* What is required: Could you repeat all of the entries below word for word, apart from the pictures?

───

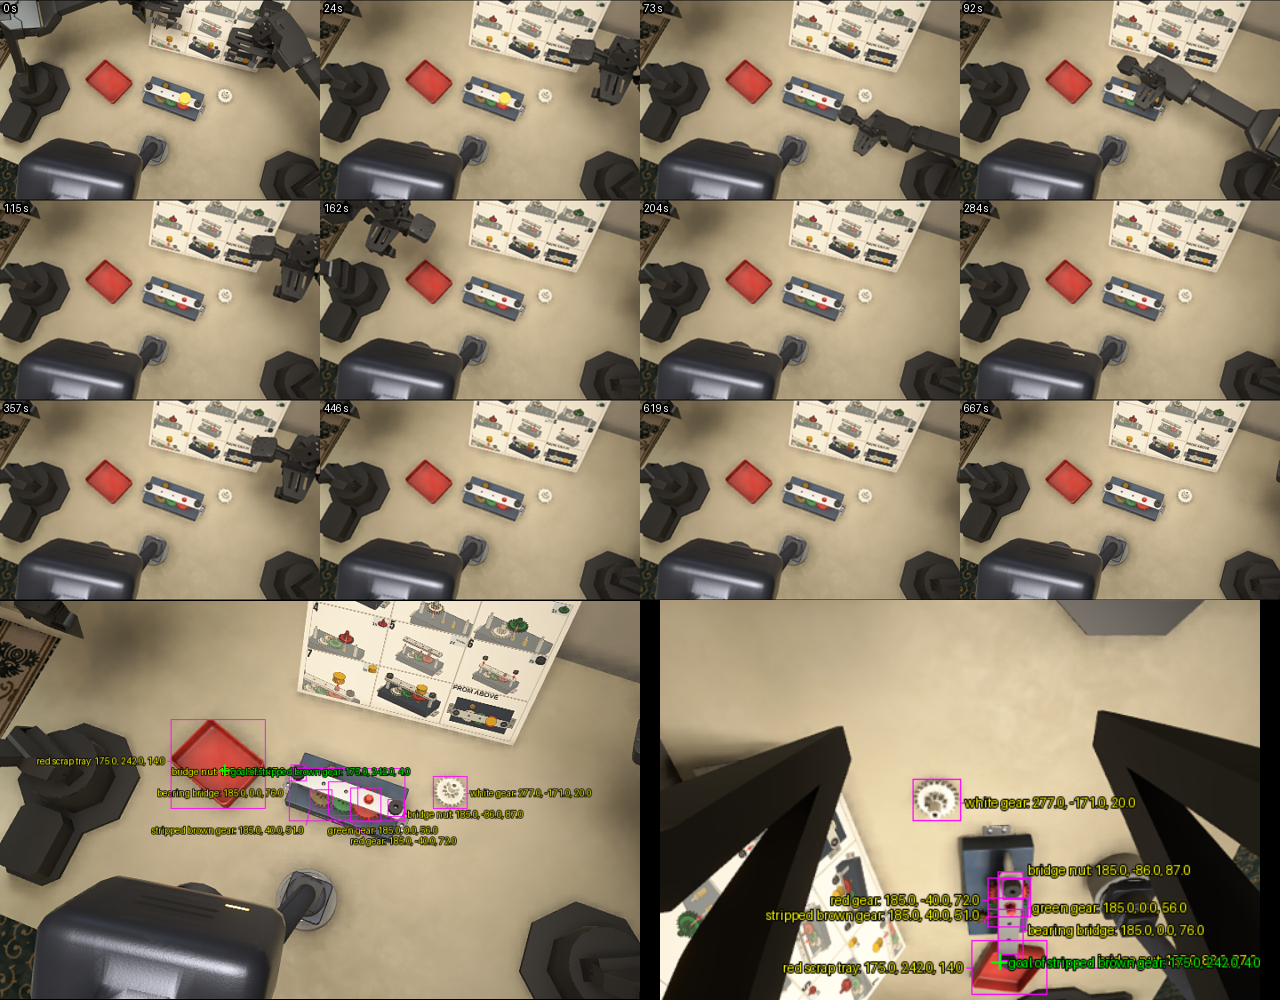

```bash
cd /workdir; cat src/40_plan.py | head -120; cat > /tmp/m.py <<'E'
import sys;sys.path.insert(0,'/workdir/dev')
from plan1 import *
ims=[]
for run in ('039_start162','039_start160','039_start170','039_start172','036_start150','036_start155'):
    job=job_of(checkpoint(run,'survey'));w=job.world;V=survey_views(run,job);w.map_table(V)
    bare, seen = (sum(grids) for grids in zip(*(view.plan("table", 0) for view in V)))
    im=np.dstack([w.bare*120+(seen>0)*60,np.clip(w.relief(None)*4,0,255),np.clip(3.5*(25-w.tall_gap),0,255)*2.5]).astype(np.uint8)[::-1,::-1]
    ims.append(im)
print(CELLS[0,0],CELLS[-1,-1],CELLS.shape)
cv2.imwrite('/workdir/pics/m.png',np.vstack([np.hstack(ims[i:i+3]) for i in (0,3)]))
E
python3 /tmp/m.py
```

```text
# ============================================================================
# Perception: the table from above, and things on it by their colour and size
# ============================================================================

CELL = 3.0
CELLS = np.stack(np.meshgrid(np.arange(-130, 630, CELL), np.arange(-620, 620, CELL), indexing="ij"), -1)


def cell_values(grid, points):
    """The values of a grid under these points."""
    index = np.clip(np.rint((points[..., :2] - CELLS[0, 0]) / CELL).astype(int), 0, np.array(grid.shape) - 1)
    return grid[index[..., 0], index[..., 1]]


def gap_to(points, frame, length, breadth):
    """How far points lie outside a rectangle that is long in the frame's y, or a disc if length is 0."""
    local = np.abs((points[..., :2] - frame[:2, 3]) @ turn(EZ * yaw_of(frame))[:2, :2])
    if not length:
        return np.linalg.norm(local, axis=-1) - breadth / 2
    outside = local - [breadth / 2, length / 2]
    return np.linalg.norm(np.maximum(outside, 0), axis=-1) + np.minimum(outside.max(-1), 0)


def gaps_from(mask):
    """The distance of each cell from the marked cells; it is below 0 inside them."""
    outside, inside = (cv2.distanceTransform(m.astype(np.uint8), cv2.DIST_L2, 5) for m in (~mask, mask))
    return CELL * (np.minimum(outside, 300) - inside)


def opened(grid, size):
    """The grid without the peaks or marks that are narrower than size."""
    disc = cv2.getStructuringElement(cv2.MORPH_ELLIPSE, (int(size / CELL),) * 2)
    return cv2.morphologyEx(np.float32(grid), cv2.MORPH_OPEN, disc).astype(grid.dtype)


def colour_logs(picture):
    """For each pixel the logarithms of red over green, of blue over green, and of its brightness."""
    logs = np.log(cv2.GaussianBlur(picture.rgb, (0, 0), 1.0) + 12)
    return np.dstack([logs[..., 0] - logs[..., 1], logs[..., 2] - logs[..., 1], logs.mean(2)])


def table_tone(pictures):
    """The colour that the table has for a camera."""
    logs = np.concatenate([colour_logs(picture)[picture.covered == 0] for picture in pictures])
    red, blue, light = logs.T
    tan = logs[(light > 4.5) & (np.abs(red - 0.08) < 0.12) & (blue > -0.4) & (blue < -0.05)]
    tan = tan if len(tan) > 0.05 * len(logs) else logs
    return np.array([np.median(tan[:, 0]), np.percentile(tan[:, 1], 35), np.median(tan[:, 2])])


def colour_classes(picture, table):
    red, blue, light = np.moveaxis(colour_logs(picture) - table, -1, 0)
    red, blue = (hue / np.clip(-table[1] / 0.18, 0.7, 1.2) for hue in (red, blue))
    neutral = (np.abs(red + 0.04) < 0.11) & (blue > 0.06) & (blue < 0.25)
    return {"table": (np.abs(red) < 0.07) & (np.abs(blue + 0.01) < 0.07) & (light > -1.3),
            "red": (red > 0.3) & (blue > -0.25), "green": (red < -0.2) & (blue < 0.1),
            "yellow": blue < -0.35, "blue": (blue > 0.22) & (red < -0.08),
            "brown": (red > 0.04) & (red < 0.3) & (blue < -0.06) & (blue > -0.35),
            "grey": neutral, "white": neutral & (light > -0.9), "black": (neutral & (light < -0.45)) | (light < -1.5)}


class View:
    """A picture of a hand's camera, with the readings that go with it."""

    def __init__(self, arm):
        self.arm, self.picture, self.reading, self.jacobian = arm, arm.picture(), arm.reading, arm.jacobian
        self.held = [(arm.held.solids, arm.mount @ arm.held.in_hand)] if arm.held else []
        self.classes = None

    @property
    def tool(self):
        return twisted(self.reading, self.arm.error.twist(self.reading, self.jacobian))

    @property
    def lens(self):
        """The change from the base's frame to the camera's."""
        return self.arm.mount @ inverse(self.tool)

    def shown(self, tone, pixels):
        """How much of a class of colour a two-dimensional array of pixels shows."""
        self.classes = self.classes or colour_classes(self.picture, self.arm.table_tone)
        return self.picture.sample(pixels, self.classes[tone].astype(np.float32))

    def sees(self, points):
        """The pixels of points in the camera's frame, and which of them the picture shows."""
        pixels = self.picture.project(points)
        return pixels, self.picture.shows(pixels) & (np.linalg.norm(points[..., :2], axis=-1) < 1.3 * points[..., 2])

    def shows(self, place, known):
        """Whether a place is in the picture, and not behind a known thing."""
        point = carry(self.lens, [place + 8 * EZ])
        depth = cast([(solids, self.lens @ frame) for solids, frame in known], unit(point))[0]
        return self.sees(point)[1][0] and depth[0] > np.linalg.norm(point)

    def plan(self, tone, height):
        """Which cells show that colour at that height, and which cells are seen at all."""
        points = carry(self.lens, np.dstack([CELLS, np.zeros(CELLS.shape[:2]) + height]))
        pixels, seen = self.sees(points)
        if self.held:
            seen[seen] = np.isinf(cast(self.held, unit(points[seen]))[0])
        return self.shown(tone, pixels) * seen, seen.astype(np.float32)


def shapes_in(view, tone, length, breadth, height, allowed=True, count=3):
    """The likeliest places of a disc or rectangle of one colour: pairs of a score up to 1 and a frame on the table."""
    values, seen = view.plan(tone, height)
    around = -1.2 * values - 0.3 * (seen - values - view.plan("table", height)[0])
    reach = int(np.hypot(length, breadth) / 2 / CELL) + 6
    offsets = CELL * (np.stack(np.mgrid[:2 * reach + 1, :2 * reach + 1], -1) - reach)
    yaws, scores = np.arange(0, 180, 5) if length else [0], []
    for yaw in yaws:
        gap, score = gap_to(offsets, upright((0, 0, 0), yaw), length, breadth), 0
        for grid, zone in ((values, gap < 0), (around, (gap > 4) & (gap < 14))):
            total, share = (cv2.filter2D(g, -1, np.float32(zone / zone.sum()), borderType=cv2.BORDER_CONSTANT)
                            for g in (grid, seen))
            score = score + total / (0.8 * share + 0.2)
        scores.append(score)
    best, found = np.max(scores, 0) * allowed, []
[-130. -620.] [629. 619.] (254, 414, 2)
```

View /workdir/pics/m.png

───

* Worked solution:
```bash
cd /workdir; cat src/40_plan.py | head -120; cat > /tmp/m.py <<'E'
import sys;sys.path.insert(0,'/workdir/dev')
from plan1 import *
ims=[]
for run in ('039_start162','039_start160','039_start170','039_start172','036_start150','036_start155'):
    job=job_of(checkpoint(run,'survey'));w=job.world;V=survey_views(run,job);w.map_table(V)
    bare, seen = (sum(grids) for grids in zip(*(view.plan("table", 0) for view in V)))
    im=np.dstack([w.bare*120+(seen>0)*60,np.clip(w.relief(None)*4,0,255),np.clip(3.5*(25-w.tall_gap),0,255)*2.5]).astype(np.uint8)[::-1,::-1]
    ims.append(im)
print(CELLS[0,0],CELLS[-1,-1],CELLS.shape)
cv2.imwrite('/workdir/pics/m.png',np.vstack([np.hstack(ims[i:i+3]) for i in (0,3)]))
E
python3 /tmp/m.py
```

```text
# ============================================================================
# Perception: the table from above, and things on it by their colour and size
# ============================================================================

CELL = 3.0
CELLS = np.stack(np.meshgrid(np.arange(-130, 630, CELL), np.arange(-620, 620, CELL), indexing="ij"), -1)


def cell_values(grid, points):
    """The values of a grid under these points."""
    index = np.clip(np.rint((points[..., :2] - CELLS[0, 0]) / CELL).astype(int), 0, np.array(grid.shape) - 1)
    return grid[index[..., 0], index[..., 1]]


def gap_to(points, frame, length, breadth):
    """How far points lie outside a rectangle that is long in the frame's y, or a disc if length is 0."""
    local = np.abs((points[..., :2] - frame[:2, 3]) @ turn(EZ * yaw_of(frame))[:2, :2])
    if not length:
        return np.linalg.norm(local, axis=-1) - breadth / 2
    outside = local - [breadth / 2, length / 2]
    return np.linalg.norm(np.maximum(outside, 0), axis=-1) + np.minimum(outside.max(-1), 0)


def gaps_from(mask):
    """The distance of each cell from the marked cells; it is below 0 inside them."""
    outside, inside = (cv2.distanceTransform(m.astype(np.uint8), cv2.DIST_L2, 5) for m in (~mask, mask))
    return CELL * (np.minimum(outside, 300) - inside)


def opened(grid, size):
    """The grid without the peaks or marks that are narrower than size."""
    disc = cv2.getStructuringElement(cv2.MORPH_ELLIPSE, (int(size / CELL),) * 2)
    return cv2.morphologyEx(np.float32(grid), cv2.MORPH_OPEN, disc).astype(grid.dtype)


def colour_logs(picture):
    """For each pixel the logarithms of red over green, of blue over green, and of its brightness."""
    logs = np.log(cv2.GaussianBlur(picture.rgb, (0, 0), 1.0) + 12)
    return np.dstack([logs[..., 0] - logs[..., 1], logs[..., 2] - logs[..., 1], logs.mean(2)])


def table_tone(pictures):
    """The colour that the table has for a camera."""
    logs = np.concatenate([colour_logs(picture)[picture.covered == 0] for picture in pictures])
    red, blue, light = logs.T
    tan = logs[(light > 4.5) & (np.abs(red - 0.08) < 0.12) & (blue > -0.4) & (blue < -0.05)]
    tan = tan if len(tan) > 0.05 * len(logs) else logs
    return np.array([np.median(tan[:, 0]), np.percentile(tan[:, 1], 35), np.median(tan[:, 2])])


def colour_classes(picture, table):
    red, blue, light = np.moveaxis(colour_logs(picture) - table, -1, 0)
    red, blue = (hue / np.clip(-table[1] / 0.18, 0.7, 1.2) for hue in (red, blue))
    neutral = (np.abs(red + 0.04) < 0.11) & (blue > 0.06) & (blue < 0.25)
    return {"table": (np.abs(red) < 0.07) & (np.abs(blue + 0.01) < 0.07) & (light > -1.3),
            "red": (red > 0.3) & (blue > -0.25), "green": (red < -0.2) & (blue < 0.1),
            "yellow": blue < -0.35, "blue": (blue > 0.22) & (red < -0.08),
            "brown": (red > 0.04) & (red < 0.3) & (blue < -0.06) & (blue > -0.35),
            "grey": neutral, "white": neutral & (light > -0.9), "black": (neutral & (light < -0.45)) | (light < -1.5)}


class View:
    """A picture of a hand's camera, with the readings that go with it."""

    def __init__(self, arm):
        self.arm, self.picture, self.reading, self.jacobian = arm, arm.picture(), arm.reading, arm.jacobian
        self.held = [(arm.held.solids, arm.mount @ arm.held.in_hand)] if arm.held else []
        self.classes = None

    @property
    def tool(self):
        return twisted(self.reading, self.arm.error.twist(self.reading, self.jacobian))

    @property
    def lens(self):
        """The change from the base's frame to the camera's."""
        return self.arm.mount @ inverse(self.tool)

    def shown(self, tone, pixels):
        """How much of a class of colour a two-dimensional array of pixels shows."""
        self.classes = self.classes or colour_classes(self.picture, self.arm.table_tone)
        return self.picture.sample(pixels, self.classes[tone].astype(np.float32))

    def sees(self, points):
        """The pixels of points in the camera's frame, and which of them the picture shows."""
        pixels = self.picture.project(points)
        return pixels, self.picture.shows(pixels) & (np.linalg.norm(points[..., :2], axis=-1) < 1.3 * points[..., 2])

    def shows(self, place, known):
        """Whether a place is in the picture, and not behind a known thing."""
        point = carry(self.lens, [place + 8 * EZ])
        depth = cast([(solids, self.lens @ frame) for solids, frame in known], unit(point))[0]
        return self.sees(point)[1][0] and depth[0] > np.linalg.norm(point)

    def plan(self, tone, height):
        """Which cells show that colour at that height, and which cells are seen at all."""
        points = carry(self.lens, np.dstack([CELLS, np.zeros(CELLS.shape[:2]) + height]))
        pixels, seen = self.sees(points)
        if self.held:
            seen[seen] = np.isinf(cast(self.held, unit(points[seen]))[0])
        return self.shown(tone, pixels) * seen, seen.astype(np.float32)


def shapes_in(view, tone, length, breadth, height, allowed=True, count=3):
    """The likeliest places of a disc or rectangle of one colour: pairs of a score up to 1 and a frame on the table."""
    values, seen = view.plan(tone, height)
    around = -1.2 * values - 0.3 * (seen - values - view.plan("table", height)[0])
    reach = int(np.hypot(length, breadth) / 2 / CELL) + 6
    offsets = CELL * (np.stack(np.mgrid[:2 * reach + 1, :2 * reach + 1], -1) - reach)
    yaws, scores = np.arange(0, 180, 5) if length else [0], []
    for yaw in yaws:
        gap, score = gap_to(offsets, upright((0, 0, 0), yaw), length, breadth), 0
        for grid, zone in ((values, gap < 0), (around, (gap > 4) & (gap < 14))):
            total, share = (cv2.filter2D(g, -1, np.float32(zone / zone.sum()), borderType=cv2.BORDER_CONSTANT)
                            for g in (grid, seen))
            score = score + total / (0.8 * share + 0.2)
        scores.append(score)
    best, found = np.max(scores, 0) * allowed, []
[-130. -620.] [629. 619.] (254, 414, 2)
```

View /workdir/pics/m.png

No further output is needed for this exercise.